Le loup se plaît en France

Présents dans une vingtaine de départements, les loups, contrairement aux ours, progressent sur le territoire, au grand bénéfice de l’équilibre naturel des forêts.

Claude-Marie Vadrot  • 28 août 2008 abonné·es

Le 15 août, les ours ont encore fait la une de la presse et provoqué une nouvelle diatribe des « anti » parce que l’un de ces plantigrades a été percuté par un minibus roulant trop vite sur la nationale 20, en Ariège. L’animal, qui tournait le dos à Lourdes, est pourtant sorti miraculeusement indemne de cet accident, et les occupants du véhicule n’ont pas été blessés. Il ne s’agissait que de l’une des quelque 30 000 collisions entre une voiture et un animal sauvage qui se produisent chaque année parce que les pouvoirs publics se refusent à investir dans les passages pour animaux. L’année dernière, l’ourse Franka avait été tuée par une voiture, après avoir été sciemment effrayée par des chasseurs.
Bien que n’étant plus qu’une vingtaine à errer dans les Pyrénées françaises, les ours font toujours beaucoup parler d’eux, et il n’est pas certain que la récente intervention en leur faveur de Carla Bruni leur soit d’une grande aide. On sait, depuis la mise en place d’un plan ours à la demande de François Mitterrand dans les années 1980, que l’onction présidentielle n’est pas une garantie, au contraire.

En revanche, les loups, discrets et probablement plus prudents pour traverser les routes, continuent à s’installer tranquillement en France, à la grande satisfaction des naturalistes, et ce sans aucune intervention paraprésidentielle. Depuis leur arrivée (officielle) « à pattes » d’Italie en 1992 dans le parc national du Mercantour, malgré les embûches, les tirs illégaux, les empoisonnements et les éliminations légales, ils progressent sur le territoire : ils étaient deux, ils sont maintenant au moins 150, et, grâce aux mesures de protection offertes à de nombreux bergers, la prédation (toujours remboursée) sur les moutons diminue lentement ; elle n’a toujours aucune commune mesure avec les dégâts (plus de 100 000 brebis par an) causés par les chiens errants.

D’après les documents d’observation de l’hiver dernier publiés il y a quelques jours par l’association Ferus, qui regroupe les défenseurs des ours, des loups et des lynx, les loups seraient plus ou moins régulièrement présents dans une vingtaine de départements. Ce qui signifie qu’après avoir colonisé l’arc alpin jusqu’en Savoie, ces bêtes d’origine italienne sont parvenues d’une part jusqu’aux Pyrénées et d’autre part jusque dans l’Aude, le Tarn et le Cantal.
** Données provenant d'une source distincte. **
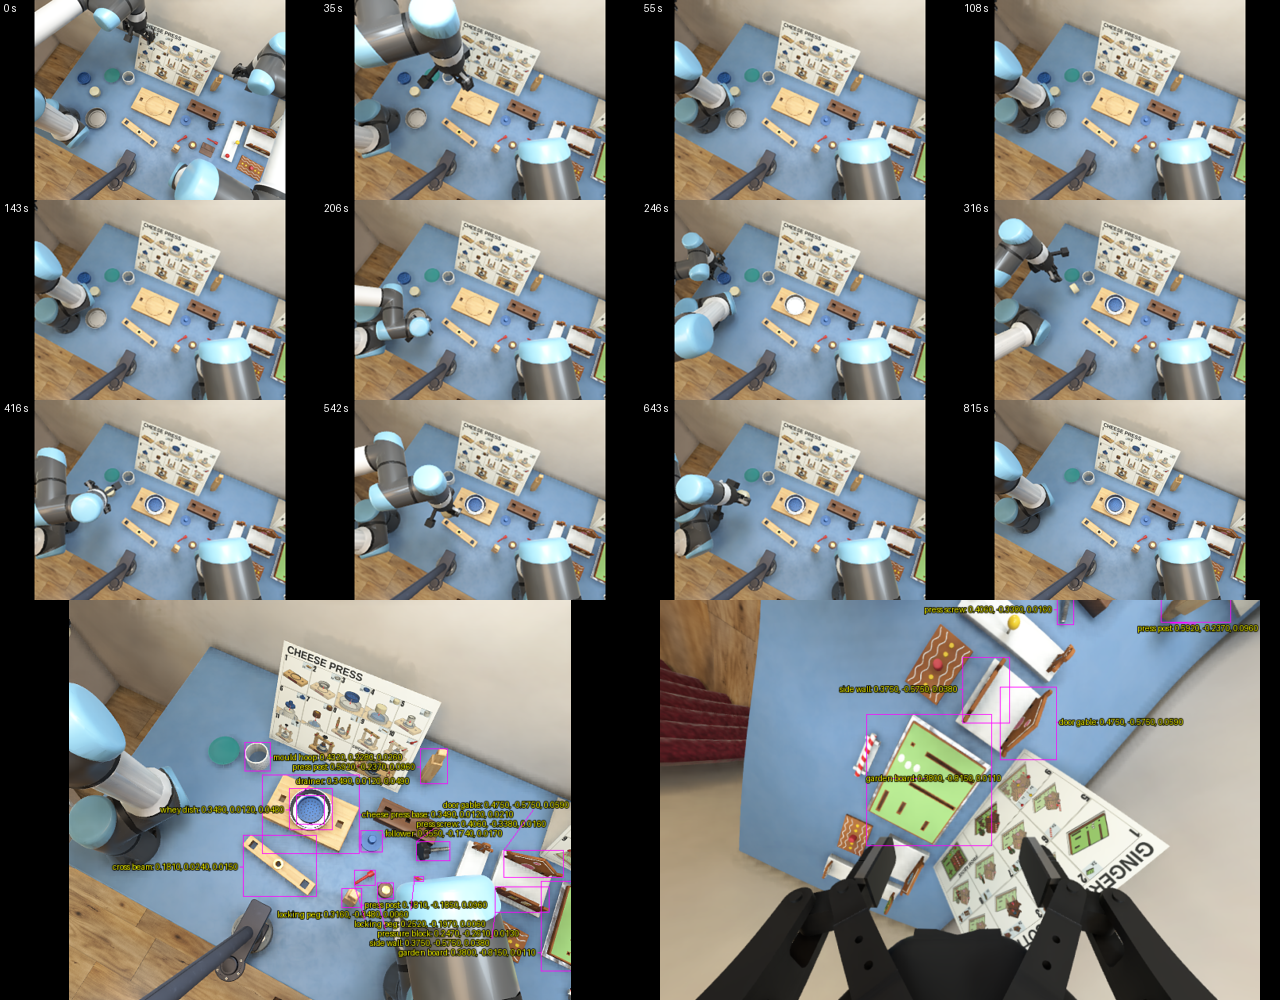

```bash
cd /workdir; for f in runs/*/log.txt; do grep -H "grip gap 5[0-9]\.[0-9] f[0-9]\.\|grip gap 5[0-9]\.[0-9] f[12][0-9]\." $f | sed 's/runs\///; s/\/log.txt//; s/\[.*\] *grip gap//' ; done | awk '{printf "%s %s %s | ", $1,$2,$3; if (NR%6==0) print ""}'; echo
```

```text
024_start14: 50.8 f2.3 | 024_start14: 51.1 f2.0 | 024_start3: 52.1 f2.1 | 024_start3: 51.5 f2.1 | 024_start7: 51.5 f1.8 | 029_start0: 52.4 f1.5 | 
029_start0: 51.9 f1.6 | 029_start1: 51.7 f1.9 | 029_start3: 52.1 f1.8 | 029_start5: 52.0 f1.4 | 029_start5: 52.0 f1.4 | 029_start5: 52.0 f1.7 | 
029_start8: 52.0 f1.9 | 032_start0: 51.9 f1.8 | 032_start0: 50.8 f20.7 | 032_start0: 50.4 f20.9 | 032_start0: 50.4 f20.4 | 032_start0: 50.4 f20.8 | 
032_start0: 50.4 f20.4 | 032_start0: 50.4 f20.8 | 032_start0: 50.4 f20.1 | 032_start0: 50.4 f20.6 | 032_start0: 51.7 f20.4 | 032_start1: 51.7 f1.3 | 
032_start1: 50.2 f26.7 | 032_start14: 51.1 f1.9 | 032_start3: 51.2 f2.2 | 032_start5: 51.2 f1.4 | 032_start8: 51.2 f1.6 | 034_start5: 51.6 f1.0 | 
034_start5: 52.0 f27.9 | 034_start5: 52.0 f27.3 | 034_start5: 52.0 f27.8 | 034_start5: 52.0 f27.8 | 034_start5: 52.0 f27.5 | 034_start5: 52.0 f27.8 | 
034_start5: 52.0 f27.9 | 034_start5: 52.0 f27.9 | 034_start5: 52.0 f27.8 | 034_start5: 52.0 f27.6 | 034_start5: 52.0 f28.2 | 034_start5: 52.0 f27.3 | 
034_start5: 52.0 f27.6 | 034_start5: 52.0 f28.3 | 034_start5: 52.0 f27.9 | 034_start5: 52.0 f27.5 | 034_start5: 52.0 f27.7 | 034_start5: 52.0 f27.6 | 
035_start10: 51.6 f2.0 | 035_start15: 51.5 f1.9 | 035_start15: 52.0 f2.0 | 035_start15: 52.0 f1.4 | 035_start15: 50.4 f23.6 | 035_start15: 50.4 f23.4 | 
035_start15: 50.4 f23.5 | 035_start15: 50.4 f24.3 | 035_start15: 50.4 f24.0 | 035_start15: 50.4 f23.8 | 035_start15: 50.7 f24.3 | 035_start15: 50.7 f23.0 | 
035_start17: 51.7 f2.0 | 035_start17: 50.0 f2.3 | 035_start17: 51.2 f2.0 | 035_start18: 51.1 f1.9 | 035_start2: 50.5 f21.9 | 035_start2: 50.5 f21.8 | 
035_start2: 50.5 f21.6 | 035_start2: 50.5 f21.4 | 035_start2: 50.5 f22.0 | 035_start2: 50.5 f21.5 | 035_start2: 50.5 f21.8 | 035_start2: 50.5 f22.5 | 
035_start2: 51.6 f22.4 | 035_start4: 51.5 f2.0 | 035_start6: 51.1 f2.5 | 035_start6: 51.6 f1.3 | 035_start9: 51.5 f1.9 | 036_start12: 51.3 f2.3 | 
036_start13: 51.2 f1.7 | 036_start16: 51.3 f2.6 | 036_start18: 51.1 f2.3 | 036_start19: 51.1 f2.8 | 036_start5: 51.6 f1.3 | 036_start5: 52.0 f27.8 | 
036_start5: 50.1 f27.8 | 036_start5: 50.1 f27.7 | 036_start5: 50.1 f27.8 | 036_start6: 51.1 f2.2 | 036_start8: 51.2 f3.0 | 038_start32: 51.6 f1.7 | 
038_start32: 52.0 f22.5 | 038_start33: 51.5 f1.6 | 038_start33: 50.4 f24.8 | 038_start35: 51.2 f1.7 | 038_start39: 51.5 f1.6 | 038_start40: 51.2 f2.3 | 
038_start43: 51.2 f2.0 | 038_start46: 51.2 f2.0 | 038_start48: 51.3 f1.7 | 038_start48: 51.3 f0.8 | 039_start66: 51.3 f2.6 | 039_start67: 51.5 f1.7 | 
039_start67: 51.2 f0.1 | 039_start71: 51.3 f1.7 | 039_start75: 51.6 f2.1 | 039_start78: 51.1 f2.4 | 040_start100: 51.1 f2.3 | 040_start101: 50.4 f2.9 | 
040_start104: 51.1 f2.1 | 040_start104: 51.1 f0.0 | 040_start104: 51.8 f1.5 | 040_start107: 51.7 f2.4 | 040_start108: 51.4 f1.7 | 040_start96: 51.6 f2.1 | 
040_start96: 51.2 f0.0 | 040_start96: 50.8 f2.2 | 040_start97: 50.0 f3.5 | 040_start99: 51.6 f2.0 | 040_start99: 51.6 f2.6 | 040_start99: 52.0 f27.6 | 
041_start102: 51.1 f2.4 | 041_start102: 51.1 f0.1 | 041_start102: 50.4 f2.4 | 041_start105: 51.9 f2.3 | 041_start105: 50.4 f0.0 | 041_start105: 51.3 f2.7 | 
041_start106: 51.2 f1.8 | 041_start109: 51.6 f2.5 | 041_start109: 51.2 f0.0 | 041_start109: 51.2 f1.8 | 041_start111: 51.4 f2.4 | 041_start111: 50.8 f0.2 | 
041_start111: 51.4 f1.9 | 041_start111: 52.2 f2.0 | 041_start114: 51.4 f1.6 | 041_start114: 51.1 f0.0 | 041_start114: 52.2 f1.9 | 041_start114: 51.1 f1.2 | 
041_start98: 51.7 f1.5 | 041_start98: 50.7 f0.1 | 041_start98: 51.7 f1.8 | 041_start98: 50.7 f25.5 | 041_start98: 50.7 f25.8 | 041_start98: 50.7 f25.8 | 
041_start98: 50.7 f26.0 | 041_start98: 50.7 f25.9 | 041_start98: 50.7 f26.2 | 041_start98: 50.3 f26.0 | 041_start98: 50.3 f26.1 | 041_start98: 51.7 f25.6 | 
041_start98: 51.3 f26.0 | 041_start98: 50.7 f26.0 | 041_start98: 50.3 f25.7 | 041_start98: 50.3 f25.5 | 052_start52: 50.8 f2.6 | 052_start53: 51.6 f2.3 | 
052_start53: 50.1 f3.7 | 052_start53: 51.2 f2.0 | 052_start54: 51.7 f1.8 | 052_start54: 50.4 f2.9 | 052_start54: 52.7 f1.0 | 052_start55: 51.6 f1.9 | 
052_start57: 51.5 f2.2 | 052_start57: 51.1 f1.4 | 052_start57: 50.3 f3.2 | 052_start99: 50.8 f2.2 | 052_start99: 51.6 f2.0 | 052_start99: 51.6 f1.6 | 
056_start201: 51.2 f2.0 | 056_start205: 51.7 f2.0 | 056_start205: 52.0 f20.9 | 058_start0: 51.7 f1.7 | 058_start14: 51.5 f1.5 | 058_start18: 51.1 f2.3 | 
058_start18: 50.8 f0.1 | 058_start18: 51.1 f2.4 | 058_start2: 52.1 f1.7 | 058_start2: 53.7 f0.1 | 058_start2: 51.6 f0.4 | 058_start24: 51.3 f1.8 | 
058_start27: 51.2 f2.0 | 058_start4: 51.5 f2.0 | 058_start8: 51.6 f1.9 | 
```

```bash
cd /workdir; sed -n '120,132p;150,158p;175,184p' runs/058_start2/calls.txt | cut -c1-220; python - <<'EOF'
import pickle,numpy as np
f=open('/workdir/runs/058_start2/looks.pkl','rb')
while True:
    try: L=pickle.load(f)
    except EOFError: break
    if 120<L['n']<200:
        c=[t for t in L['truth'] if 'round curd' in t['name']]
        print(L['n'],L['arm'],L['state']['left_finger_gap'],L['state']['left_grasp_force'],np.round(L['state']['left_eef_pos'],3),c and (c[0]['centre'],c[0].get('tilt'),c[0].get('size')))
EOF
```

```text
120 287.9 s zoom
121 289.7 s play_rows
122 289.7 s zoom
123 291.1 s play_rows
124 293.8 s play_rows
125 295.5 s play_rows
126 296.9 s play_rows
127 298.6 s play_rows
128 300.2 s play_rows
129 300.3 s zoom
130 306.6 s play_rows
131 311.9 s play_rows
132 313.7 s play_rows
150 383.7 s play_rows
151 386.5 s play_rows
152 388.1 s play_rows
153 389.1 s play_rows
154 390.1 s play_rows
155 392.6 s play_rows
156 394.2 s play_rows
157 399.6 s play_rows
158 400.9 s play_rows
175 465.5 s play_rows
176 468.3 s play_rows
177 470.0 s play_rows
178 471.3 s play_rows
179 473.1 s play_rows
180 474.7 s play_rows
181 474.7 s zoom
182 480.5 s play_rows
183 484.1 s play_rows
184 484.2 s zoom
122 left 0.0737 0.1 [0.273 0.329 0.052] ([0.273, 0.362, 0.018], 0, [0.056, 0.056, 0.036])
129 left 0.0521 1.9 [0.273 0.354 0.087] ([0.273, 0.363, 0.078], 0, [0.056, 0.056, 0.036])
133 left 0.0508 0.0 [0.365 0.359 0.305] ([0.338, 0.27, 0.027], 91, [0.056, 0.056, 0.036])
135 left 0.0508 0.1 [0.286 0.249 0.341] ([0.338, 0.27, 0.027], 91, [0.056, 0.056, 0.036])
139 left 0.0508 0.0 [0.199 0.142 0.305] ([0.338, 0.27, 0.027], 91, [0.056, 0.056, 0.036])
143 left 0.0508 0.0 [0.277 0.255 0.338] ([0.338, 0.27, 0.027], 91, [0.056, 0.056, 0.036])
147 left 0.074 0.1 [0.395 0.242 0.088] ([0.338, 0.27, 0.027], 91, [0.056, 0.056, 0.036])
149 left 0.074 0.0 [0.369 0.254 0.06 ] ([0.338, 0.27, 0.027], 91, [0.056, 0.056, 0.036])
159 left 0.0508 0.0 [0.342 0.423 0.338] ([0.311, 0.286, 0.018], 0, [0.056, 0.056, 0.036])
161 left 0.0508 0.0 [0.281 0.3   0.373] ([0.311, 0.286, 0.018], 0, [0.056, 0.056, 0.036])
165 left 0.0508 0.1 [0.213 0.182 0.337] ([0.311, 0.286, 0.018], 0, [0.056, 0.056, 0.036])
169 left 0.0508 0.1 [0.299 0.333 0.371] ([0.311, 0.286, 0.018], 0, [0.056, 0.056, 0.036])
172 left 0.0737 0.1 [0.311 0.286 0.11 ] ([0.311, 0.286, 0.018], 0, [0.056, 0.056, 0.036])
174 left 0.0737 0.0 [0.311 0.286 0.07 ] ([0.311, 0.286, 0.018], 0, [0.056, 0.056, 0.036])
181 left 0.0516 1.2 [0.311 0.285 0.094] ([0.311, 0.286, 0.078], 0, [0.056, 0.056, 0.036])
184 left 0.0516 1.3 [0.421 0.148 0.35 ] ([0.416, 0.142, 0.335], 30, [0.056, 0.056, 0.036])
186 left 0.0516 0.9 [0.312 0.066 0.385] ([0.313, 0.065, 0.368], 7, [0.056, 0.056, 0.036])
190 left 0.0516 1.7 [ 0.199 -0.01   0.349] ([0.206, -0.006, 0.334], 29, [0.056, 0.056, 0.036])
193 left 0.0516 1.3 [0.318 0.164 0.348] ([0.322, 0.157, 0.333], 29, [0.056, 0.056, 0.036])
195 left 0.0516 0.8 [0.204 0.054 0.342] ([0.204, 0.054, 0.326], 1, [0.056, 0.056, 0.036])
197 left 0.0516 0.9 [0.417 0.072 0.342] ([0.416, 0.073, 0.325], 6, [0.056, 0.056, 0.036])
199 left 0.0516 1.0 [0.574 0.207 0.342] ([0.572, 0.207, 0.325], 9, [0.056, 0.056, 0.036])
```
Des observateurs dignes de foi en ont même repéré en Lozère, en Ardèche et en Haute Loire, y compris dans la célèbre région de la « bête du Gévaudan », dont le récit alimente toujours les phobies des chasseurs et des éleveurs. Alors qu’il est établi depuis des années que cette « bête » n’a jamais existé et que les 150 morts et 160 blessés qui lui ont été officiellement attribués pendant trois ans à partir de 1764 sont probablement des crimes non élucidés. Situation de panique aggravée avec l’exploitation de l’angoisse des habitants, par la royauté et les catholiques, pour faire du loup un « protestant » hérétique en cette région déchirée par une longue guerre de religion.
Quelles que soient les histoires « terribles » (toujours) colportées par des bergers et des chasseurs tentant d’obtenir de nouvelles autorisations de tir d’élimination dans les négociations menées sous l’égide du ministère de l’Écologie avec les associations de protection, la reconquête d’une grande partie du territoire français par le loup semble inéluctable, ce qui ne pourra que contribuer à l’équilibre naturel des cervidés, dont la prolifération menace à la fois les cultures et la régénération naturelle des forêts.